Why Didn’t Gabby Douglas Put Her Hand Over Her Heart For The US Anthem? It Wasn't A Diss

Gabby Douglas is the first black gymnast in Olympic history to become the Individual All-Around Champion in the Olympic Games. The 20-year-old gold medalist has made history, but it has not come without extreme scrutiny under the public eye. Even during her historic feat in the London 2012 Olympic Games, Douglas' hair somehow became the center of social media critique. And as Douglas joined her four teammates, Laurie Hernandez, Aly Raisman, Simone Biles, and Madison Kocian, for the medal ceremony and the playing of the Star Spangled Banner on Tuesday, Douglas drew more criticism, as she celebrated her team's all-around competition gold win. The Olympic gymnast didn't put her hand over heart during the national anthem – and social media was flooded with criticism. So, why didn’t Douglas put her hand over her heart for the U.S anthem? She was standing at attention, and proudly honoring the win her team took home for the United States. And that's all.
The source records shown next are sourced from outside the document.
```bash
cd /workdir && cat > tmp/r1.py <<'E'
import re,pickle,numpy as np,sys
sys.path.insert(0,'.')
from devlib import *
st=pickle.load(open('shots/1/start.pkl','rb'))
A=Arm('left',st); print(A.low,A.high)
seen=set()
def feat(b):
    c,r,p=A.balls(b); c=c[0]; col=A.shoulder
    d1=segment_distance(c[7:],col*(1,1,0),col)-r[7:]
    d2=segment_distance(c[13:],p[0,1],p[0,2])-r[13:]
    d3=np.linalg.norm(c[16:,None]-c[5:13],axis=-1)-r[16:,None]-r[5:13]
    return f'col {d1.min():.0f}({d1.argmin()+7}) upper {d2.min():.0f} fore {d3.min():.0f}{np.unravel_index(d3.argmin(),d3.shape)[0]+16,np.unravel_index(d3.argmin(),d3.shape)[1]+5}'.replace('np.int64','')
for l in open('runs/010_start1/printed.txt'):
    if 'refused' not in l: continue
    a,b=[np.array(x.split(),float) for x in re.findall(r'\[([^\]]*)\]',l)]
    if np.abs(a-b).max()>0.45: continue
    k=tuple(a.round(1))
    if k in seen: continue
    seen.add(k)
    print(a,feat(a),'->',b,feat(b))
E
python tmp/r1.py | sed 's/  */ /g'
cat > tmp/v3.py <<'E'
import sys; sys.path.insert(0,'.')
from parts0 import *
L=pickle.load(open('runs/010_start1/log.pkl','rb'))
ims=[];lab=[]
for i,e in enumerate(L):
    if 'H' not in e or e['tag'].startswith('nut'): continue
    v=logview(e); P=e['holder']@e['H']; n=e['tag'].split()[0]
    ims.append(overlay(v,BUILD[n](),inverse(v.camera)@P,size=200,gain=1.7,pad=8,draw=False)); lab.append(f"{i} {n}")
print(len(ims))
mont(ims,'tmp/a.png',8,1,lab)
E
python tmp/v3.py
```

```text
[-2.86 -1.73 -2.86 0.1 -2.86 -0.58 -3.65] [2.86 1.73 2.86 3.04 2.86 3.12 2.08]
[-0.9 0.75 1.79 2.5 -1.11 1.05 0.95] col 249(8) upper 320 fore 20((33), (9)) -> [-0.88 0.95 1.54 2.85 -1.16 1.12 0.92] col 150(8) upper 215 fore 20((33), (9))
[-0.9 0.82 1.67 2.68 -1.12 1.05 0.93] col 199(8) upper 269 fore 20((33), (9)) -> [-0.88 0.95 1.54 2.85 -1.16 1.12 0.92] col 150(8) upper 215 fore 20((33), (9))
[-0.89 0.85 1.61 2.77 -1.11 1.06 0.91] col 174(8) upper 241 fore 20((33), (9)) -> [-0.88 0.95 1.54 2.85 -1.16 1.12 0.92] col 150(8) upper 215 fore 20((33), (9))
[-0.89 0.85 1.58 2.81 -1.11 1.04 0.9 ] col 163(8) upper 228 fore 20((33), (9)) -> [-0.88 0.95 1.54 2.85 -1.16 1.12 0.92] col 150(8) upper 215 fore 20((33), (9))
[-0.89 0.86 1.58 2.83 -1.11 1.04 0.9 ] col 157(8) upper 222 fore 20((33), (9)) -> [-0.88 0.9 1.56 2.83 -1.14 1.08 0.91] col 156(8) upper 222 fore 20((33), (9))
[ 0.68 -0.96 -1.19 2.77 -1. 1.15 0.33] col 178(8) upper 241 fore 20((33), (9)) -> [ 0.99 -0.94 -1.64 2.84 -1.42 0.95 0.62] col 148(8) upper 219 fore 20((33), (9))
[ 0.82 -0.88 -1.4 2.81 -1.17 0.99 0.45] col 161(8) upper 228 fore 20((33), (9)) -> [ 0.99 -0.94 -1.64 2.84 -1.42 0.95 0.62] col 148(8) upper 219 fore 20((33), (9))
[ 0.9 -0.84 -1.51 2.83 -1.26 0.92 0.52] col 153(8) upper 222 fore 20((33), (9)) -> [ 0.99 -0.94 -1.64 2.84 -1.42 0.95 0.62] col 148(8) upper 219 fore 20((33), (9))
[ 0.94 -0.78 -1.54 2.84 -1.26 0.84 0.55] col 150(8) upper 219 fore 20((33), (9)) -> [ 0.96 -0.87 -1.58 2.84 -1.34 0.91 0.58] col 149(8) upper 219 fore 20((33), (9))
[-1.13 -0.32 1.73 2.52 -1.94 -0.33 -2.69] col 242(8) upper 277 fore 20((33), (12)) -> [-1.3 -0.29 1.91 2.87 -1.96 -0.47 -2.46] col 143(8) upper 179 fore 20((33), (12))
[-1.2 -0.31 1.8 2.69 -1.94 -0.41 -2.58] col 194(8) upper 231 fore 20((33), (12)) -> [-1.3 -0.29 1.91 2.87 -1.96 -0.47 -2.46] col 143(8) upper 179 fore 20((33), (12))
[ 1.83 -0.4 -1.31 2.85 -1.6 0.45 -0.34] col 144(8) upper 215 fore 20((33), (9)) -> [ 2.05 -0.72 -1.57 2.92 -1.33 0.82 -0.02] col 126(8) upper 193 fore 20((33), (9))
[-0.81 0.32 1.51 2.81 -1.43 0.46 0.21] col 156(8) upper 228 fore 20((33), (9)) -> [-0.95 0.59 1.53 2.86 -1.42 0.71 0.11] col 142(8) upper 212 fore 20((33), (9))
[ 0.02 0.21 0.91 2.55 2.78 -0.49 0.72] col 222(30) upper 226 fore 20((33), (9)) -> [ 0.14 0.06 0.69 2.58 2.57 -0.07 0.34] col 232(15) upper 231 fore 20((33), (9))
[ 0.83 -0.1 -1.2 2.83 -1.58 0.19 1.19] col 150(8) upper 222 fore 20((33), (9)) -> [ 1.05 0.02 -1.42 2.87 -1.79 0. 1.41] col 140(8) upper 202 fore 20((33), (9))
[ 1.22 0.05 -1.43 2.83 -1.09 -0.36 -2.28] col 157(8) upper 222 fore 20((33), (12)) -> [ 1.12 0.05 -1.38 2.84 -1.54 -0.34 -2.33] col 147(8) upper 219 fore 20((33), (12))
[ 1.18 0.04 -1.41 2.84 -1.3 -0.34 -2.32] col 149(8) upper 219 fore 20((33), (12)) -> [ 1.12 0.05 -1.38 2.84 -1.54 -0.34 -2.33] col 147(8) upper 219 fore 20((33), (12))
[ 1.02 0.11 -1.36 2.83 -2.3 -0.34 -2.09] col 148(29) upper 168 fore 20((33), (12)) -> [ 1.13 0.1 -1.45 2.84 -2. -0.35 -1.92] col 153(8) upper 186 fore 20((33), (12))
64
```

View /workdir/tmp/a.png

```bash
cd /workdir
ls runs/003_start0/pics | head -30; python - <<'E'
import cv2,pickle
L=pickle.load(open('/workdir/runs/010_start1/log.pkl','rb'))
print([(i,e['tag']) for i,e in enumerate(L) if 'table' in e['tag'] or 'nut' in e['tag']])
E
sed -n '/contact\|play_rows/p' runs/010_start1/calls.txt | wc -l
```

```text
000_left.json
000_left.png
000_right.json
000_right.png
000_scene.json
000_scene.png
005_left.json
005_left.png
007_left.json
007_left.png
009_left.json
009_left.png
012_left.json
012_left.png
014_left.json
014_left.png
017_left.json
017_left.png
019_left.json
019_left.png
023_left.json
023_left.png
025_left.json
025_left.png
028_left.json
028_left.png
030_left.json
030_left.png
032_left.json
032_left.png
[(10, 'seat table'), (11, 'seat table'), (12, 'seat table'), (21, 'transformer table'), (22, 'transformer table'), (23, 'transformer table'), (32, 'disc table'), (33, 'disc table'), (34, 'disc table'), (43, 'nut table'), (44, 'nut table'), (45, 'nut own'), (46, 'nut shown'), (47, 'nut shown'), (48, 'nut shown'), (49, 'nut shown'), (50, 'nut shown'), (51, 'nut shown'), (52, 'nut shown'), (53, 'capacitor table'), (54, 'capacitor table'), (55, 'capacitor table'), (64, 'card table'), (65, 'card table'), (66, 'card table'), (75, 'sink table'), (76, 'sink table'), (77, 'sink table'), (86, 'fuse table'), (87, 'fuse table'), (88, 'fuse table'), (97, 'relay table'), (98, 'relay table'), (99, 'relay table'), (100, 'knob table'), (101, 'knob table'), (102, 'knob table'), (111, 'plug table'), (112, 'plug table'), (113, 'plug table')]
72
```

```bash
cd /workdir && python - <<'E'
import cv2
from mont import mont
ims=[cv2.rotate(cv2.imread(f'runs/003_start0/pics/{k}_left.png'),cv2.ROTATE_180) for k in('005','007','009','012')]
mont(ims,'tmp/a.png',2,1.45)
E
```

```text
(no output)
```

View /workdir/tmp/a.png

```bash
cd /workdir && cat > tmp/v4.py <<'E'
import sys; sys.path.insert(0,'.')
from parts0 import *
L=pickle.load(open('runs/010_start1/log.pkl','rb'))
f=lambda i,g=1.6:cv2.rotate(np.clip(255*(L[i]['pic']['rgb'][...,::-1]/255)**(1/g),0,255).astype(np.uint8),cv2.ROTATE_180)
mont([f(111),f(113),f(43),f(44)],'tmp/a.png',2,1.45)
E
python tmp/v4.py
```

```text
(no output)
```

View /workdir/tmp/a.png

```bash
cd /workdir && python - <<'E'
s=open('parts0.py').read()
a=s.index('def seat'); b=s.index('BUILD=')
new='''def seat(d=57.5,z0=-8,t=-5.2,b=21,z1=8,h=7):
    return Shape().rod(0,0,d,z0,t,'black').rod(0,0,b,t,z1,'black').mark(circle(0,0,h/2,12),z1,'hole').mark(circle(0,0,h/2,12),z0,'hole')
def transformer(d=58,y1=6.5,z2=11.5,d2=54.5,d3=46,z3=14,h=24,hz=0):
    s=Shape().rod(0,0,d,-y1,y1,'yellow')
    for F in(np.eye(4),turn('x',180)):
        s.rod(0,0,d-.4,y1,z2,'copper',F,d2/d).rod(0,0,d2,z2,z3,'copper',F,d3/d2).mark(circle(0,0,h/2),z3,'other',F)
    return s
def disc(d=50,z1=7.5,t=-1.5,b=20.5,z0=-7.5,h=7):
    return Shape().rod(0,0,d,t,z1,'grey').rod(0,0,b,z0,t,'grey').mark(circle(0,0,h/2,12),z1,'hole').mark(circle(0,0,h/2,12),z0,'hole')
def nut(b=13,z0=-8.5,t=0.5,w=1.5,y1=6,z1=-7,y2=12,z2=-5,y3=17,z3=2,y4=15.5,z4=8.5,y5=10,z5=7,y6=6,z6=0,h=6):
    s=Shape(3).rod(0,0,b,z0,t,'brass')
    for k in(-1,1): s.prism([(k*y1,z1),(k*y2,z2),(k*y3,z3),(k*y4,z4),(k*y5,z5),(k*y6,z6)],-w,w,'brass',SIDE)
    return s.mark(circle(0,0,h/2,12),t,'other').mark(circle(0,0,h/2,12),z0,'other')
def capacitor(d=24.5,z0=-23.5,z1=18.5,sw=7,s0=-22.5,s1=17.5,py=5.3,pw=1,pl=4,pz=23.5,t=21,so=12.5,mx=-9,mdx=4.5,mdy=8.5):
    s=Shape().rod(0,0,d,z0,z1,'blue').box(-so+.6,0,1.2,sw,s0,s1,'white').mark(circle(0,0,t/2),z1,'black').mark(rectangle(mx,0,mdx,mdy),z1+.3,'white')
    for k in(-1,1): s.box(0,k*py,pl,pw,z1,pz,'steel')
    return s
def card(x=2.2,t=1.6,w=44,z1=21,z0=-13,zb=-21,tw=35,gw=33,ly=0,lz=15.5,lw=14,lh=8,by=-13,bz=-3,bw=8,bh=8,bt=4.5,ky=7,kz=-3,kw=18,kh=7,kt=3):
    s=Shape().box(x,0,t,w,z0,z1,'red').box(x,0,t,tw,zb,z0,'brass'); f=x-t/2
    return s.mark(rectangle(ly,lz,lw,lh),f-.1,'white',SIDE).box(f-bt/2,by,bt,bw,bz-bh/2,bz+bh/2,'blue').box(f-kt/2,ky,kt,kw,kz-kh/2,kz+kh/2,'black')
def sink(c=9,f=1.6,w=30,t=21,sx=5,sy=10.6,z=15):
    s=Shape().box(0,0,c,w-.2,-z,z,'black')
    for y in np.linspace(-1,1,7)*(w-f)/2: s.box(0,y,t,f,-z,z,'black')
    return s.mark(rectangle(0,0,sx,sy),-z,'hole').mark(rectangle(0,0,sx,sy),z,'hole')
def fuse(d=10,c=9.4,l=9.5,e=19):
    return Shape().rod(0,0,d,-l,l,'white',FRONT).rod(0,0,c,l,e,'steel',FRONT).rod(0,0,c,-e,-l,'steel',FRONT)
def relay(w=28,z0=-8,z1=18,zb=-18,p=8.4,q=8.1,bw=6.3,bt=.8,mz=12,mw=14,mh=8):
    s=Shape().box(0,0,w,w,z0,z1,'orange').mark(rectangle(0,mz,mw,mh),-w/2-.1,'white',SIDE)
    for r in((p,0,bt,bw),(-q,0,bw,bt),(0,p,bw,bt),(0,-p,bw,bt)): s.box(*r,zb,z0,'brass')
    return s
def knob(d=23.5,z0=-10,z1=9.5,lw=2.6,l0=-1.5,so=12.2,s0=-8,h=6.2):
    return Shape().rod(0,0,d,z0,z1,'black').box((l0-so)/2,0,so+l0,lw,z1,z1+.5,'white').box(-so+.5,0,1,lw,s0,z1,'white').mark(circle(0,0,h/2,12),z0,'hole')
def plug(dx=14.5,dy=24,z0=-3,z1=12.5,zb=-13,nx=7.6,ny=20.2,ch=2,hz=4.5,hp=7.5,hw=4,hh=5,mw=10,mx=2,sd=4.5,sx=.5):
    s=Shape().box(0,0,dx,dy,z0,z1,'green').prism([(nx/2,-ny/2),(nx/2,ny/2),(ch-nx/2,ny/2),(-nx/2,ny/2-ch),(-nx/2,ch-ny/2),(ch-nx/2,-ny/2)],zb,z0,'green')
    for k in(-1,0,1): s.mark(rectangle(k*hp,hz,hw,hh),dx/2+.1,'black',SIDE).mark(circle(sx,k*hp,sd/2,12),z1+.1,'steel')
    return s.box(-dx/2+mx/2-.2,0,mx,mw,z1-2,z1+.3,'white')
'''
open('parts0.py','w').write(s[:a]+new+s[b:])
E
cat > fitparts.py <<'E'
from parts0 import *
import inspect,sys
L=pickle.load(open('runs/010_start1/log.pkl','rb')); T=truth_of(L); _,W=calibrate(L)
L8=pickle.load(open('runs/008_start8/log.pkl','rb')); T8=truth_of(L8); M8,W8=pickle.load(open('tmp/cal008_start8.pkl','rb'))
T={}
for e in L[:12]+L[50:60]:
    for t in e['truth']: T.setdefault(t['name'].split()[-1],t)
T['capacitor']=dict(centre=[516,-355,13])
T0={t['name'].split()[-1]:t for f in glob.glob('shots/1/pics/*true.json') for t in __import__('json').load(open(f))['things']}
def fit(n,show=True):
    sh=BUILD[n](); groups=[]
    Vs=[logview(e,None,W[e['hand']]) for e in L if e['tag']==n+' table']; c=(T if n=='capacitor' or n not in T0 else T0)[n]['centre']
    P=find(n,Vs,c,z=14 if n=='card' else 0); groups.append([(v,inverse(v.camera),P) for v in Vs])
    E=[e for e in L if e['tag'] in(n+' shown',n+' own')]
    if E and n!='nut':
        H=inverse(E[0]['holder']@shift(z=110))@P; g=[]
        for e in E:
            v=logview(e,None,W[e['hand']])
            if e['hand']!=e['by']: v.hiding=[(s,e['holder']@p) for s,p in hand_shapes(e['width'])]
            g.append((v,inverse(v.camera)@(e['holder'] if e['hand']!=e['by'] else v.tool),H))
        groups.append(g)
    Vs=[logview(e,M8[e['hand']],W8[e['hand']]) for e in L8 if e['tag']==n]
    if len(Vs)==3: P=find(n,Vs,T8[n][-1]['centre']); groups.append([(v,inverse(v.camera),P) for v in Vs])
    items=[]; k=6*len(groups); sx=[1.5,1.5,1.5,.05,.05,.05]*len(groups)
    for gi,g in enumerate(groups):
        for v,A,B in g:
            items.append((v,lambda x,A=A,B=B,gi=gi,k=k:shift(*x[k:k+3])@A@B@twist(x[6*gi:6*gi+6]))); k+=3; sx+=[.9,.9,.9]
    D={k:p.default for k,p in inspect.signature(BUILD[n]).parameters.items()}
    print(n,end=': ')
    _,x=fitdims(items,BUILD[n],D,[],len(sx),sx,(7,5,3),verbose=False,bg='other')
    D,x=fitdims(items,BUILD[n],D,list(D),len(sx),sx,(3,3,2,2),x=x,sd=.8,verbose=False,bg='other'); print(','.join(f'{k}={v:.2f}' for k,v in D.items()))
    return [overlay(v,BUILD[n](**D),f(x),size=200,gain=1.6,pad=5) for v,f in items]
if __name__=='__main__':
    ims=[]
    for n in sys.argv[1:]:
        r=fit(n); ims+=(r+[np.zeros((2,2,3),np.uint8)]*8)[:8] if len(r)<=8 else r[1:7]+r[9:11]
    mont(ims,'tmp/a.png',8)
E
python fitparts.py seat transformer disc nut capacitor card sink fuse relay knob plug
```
Many people took to social media to accuse Douglas of not showing "respect" for her country, and the country's flag. But what is blatantly missing from this rhetoric is the acknowledgement that Douglas has dedicated and sacrificed so much to accomplish all that she has in gymnastics – you know, for the American gymnastics Olympic team. Twitter user, Fairy Jane Paul, perfectly articulated this point:

But many took to Twitter to condemn Douglas' ever-so unpatriotic act.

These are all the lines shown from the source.